A la veille de mai 1968 l’éditorialiste du journal Le Monde titrait : « La France s’ennuie ». Les touristes de passage en Tunisie à la mi-décembre 2010 voyaient un pays socialement calme et résigné aux inégalités de tous ordres qu’il supportait.
Le manque de résultats concrets des mobilisations contre les lois anti-sociales du gouvernement Sarkozy justifierait-il la démoralisation, l’individualisme, l’égoïsme, le fatalisme et l’indifférence à la misère sociale ?
Pour moi, pas du tout. Avant la tempête, le calme : les forces les plus puissantes, prêtes à exploser, s’équilibrent un instant pour déferler l’instant suivant.
J’ai la conviction que « nous » sommes au Maghreb, en France, en Islande, en Irlande, aux USA même, à un « instant » de ce type.
Dans tous les pays, au delà des religions, des histoires et des systèmes politiques, le capitalisme a retrouvé son visage le plus rapace, injuste, destructeur, policier et guerrier. Les « élites » sont devenues d’insupportables et égoïstes oligarchies. Par millions les familles, les jeunes n’en peuvent plus et perdent l’espoir d’une vie meilleure si rien ne change.

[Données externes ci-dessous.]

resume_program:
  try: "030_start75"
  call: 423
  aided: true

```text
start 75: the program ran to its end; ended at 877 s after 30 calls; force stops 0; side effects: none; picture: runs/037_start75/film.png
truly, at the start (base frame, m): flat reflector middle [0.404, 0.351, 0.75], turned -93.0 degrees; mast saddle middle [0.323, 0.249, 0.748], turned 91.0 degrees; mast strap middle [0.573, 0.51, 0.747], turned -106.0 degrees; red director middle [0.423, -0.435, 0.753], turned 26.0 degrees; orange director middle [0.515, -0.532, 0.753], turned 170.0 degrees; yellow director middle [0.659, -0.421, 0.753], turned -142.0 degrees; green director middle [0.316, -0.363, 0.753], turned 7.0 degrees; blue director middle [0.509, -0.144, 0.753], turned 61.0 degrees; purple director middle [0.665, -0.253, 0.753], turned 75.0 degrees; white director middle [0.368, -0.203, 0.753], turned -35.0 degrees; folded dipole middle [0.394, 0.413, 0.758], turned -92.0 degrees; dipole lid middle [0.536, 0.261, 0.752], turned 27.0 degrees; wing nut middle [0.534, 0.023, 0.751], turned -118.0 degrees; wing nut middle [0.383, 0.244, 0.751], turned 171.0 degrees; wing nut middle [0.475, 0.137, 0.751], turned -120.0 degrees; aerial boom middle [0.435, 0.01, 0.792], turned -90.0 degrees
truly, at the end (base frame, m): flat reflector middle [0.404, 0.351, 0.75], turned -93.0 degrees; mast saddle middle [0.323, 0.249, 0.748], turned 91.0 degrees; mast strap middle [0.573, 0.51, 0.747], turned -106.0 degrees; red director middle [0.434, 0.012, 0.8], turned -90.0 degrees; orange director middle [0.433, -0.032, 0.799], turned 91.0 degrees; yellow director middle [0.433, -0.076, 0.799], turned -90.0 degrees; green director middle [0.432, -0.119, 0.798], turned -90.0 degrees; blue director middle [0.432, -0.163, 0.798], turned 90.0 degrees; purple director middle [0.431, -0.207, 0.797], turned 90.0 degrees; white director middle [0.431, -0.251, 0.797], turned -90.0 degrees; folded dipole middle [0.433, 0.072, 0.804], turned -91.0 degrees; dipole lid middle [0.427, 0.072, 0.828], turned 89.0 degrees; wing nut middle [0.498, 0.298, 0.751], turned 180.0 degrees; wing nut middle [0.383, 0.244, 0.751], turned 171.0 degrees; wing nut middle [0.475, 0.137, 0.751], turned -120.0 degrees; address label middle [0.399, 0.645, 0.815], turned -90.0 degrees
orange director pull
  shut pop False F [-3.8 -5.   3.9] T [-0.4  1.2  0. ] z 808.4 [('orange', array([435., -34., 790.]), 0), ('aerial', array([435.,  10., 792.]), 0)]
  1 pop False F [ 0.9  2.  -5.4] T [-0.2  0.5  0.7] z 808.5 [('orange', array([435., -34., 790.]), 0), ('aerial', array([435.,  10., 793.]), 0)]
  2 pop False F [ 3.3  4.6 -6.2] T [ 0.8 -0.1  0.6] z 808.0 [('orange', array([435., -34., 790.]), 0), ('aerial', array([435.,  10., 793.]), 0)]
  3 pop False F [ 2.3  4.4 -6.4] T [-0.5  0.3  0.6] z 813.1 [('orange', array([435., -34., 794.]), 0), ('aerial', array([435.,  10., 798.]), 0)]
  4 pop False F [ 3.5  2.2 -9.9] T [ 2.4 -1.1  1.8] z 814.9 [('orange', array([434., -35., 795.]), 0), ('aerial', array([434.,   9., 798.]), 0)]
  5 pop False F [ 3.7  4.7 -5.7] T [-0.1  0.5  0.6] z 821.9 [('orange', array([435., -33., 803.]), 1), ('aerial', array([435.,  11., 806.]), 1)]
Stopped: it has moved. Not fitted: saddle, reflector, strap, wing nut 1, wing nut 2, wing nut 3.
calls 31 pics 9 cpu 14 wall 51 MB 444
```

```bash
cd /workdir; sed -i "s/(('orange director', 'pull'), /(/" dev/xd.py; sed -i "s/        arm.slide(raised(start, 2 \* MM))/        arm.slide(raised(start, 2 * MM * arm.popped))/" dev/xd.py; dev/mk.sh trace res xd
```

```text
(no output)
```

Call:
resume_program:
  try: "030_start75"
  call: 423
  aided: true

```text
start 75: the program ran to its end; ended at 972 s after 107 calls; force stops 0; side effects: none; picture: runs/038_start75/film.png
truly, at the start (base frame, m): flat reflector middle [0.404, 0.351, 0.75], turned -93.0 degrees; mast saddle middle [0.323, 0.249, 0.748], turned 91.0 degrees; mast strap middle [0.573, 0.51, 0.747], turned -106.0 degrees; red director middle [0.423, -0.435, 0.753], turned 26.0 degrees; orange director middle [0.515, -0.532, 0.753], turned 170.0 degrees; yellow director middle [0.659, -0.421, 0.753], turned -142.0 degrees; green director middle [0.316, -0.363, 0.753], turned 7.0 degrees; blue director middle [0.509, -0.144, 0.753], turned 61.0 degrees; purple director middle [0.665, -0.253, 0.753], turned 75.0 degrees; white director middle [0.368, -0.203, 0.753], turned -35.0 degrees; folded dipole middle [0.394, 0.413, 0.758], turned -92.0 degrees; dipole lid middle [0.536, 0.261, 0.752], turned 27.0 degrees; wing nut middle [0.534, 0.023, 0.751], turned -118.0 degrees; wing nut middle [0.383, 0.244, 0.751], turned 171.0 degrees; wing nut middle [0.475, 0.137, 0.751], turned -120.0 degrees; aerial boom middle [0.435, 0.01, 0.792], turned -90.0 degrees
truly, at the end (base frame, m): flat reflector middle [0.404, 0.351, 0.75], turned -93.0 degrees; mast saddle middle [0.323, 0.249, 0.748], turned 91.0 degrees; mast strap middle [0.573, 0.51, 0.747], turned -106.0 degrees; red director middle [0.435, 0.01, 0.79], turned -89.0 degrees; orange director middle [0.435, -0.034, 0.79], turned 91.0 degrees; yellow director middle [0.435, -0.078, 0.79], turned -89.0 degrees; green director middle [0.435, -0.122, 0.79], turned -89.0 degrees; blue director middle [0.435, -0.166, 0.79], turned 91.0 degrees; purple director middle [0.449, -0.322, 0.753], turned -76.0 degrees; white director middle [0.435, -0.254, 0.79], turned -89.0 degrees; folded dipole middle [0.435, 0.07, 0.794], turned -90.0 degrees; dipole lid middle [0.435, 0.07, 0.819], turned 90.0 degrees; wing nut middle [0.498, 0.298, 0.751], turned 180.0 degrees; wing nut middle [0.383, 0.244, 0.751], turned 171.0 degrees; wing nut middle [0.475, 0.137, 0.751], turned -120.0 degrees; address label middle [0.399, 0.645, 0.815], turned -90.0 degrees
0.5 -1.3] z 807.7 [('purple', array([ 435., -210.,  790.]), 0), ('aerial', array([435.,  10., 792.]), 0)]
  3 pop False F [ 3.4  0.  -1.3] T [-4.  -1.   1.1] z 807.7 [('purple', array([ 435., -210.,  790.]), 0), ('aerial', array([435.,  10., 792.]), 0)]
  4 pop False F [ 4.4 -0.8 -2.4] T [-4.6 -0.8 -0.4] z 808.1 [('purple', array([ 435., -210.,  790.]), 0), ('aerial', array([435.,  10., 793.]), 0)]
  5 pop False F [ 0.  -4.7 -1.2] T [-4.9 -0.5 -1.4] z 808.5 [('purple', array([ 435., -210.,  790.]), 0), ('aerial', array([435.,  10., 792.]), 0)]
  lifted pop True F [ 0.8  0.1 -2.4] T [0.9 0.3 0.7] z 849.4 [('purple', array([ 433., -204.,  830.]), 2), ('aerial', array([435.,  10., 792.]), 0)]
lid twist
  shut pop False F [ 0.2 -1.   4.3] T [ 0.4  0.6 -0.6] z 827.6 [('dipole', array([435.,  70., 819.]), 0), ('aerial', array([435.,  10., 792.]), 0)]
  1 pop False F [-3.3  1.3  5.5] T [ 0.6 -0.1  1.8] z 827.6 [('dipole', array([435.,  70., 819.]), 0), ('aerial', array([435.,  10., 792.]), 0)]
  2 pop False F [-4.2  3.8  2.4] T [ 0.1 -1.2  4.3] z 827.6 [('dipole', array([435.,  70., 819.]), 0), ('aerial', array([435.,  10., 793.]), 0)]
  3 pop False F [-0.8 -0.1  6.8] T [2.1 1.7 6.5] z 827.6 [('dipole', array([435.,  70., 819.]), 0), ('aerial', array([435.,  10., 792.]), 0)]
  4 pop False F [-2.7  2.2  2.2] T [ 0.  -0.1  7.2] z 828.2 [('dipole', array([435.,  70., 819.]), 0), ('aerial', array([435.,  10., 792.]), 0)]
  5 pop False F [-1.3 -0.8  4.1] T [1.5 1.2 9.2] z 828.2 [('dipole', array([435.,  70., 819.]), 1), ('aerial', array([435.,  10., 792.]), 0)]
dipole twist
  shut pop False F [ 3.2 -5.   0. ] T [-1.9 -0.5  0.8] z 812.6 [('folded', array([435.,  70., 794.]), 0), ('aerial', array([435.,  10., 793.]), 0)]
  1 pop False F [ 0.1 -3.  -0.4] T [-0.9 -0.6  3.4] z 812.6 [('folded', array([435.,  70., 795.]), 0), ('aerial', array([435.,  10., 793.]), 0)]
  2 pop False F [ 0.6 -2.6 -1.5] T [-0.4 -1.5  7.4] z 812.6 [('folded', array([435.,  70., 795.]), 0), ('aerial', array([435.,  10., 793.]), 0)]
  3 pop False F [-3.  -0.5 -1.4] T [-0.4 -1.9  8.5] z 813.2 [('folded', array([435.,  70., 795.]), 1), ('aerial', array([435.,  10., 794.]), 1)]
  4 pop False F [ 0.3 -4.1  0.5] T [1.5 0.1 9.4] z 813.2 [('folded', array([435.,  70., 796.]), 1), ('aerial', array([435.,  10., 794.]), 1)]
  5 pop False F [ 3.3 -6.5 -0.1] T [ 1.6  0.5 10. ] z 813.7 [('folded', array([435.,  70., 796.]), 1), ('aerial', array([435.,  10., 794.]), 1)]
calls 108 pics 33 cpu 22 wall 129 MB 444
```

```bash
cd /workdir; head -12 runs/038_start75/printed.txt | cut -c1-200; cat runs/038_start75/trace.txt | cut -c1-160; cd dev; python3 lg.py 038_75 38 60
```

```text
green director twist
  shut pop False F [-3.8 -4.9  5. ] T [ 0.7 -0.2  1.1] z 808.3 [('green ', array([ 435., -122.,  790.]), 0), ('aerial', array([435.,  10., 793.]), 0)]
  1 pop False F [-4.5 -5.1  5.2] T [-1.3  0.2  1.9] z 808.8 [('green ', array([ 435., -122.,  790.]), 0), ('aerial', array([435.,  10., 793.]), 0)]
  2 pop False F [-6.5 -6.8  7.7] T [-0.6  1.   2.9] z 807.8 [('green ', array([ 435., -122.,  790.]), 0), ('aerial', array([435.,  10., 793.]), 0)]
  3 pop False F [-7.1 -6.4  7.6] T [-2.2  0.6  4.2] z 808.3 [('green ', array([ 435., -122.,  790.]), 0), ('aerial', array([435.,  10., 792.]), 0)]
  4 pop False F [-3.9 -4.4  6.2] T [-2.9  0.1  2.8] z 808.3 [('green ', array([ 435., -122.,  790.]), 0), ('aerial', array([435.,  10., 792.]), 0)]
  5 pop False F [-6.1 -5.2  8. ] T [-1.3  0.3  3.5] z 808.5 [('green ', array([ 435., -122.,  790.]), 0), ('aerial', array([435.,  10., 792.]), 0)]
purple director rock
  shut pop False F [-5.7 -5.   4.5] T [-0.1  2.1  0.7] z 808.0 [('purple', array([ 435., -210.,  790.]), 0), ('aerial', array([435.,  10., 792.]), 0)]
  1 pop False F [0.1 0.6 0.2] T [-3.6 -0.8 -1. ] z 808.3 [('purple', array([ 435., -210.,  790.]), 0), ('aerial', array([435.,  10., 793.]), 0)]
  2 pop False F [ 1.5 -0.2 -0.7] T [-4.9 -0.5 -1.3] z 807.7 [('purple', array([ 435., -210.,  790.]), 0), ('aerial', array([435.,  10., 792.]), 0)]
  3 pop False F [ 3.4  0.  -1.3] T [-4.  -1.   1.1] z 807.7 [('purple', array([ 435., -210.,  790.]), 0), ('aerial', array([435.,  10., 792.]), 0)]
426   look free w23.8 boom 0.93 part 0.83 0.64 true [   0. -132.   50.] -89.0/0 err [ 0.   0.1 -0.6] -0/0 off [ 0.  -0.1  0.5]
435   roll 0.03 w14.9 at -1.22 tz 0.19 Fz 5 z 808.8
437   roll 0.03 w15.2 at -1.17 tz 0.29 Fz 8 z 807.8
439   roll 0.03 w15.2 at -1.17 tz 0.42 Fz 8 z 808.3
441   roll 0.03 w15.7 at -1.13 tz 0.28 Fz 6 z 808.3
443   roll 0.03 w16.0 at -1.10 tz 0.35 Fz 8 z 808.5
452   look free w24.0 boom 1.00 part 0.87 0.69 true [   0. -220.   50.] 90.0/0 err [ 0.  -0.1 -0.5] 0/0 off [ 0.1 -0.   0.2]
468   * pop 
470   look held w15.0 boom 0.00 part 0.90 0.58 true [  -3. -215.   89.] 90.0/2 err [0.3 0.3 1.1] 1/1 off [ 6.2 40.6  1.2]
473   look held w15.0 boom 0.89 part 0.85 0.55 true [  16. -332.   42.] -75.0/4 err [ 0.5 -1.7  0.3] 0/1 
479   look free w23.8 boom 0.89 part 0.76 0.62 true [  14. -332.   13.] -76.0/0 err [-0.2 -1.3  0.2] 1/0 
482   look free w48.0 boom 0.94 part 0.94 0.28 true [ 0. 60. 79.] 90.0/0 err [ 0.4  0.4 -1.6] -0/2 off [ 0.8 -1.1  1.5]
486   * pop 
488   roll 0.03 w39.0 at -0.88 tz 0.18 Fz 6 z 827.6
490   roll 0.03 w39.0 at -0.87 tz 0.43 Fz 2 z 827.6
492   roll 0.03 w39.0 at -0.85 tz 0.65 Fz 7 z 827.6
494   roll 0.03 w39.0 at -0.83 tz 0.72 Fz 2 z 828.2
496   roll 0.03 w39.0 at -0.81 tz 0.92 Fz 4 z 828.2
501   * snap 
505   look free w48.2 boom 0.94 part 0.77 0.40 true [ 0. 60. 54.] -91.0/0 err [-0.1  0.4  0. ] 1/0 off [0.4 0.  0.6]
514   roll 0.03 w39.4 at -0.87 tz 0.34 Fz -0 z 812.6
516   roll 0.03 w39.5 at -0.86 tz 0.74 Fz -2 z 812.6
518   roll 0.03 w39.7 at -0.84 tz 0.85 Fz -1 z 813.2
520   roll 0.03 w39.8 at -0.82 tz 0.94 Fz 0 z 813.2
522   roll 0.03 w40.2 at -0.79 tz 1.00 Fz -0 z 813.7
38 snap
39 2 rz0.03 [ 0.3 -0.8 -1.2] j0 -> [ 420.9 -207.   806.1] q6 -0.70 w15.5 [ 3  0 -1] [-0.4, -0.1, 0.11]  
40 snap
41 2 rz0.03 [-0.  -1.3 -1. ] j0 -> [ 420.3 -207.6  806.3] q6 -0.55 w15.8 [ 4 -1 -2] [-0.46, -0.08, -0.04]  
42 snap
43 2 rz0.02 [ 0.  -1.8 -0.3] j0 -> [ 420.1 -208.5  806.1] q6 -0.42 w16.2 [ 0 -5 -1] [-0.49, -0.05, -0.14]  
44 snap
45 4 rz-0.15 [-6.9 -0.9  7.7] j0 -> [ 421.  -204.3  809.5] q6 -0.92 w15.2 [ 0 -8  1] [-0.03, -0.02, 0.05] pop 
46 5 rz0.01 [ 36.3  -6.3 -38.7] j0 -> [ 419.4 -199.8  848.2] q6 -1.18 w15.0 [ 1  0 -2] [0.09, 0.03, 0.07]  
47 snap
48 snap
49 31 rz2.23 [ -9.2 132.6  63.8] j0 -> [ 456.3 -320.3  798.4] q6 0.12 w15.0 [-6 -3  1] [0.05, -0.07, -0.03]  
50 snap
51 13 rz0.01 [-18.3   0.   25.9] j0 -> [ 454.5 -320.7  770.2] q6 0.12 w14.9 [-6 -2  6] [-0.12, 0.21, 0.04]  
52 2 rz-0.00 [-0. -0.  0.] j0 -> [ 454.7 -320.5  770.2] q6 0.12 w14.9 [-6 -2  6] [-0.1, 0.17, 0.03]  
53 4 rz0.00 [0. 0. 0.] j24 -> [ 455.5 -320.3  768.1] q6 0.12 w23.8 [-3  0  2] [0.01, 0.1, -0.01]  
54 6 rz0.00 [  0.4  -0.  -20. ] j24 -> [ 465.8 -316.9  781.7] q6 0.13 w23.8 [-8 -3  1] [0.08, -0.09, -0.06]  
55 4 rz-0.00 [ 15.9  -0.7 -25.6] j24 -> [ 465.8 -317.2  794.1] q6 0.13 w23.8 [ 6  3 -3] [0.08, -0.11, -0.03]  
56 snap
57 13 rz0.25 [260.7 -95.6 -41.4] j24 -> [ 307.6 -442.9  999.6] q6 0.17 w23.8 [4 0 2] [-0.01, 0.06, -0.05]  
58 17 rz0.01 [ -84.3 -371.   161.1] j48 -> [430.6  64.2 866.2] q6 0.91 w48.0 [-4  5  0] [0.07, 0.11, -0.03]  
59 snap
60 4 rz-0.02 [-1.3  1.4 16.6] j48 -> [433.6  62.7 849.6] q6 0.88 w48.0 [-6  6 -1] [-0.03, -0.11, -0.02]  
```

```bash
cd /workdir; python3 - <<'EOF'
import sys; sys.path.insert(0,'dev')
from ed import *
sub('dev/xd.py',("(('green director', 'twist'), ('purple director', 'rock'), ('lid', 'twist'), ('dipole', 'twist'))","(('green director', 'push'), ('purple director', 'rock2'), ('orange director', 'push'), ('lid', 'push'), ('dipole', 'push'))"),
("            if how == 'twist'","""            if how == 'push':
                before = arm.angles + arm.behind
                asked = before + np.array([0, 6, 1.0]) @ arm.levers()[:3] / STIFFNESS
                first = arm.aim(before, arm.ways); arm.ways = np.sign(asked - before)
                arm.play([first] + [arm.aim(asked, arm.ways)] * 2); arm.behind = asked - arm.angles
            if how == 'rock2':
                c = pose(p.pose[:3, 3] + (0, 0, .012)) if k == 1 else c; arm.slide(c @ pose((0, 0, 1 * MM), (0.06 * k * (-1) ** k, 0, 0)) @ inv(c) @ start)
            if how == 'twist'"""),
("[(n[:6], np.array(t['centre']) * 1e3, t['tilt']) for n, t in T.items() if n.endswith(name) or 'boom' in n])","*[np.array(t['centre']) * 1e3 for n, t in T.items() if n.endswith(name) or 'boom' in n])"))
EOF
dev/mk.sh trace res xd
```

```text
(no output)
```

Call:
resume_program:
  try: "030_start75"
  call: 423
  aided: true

Les institutions les plus anciennes ne peuvent plus contenir les affrontements entre oligarques concurrents et le mécontentement des peuples.
Ce ne sont pas des idées et des « éthiques » qui s’affrontent, ce sont des forces sociales et matérielles. L’Histoire le dicte à la philosophie. L’événement s’impose au commentaire. C’est l’irruption de « la Force » qui est dans les peuples. elle déferle, exige et combat pour sa survie. De son sein ont toujours surgit- en nombre – les cadres militants actifs, habités par l’urgence et le volonté de réussir.
Les pessimistes ont pourtant des excuses : celles de l’effondrement militant et de l’abstention politique et syndicale des générations d’après 1968. Les enfants des 20 glorieuses n’ont pas su ou pu transmettre à leurs enfants l’esprit collectif, la volonté de se battre pour se défendre ou pour gagner des progrès. Les médias ont imposé les images d’une société aisée et individualiste.
Ne serait-ce pas aussi parce que les organisations du mouvement social au sens le plus large, intégrées de plus en plus profondément dans un dialogue social institutionnalisé ont dilué la réalité des affrontements sociaux ? Mais aussi parce que l’idée d’un terrain commun aux politiques de droites et de gauches privaient d’enjeu l’engagement généreux et désintéressé. D’où l’apparence (ou l’espoir ?) de cercles militants toujours plus âgés, raisonnables, raisonnant, non-violant et éloignés des chocs sociaux et politiques.
C’est cet « espace militant » qui cède et cédera la place à une génération adaptée aux affrontements ouverts à la généralisation desquels nous assistons.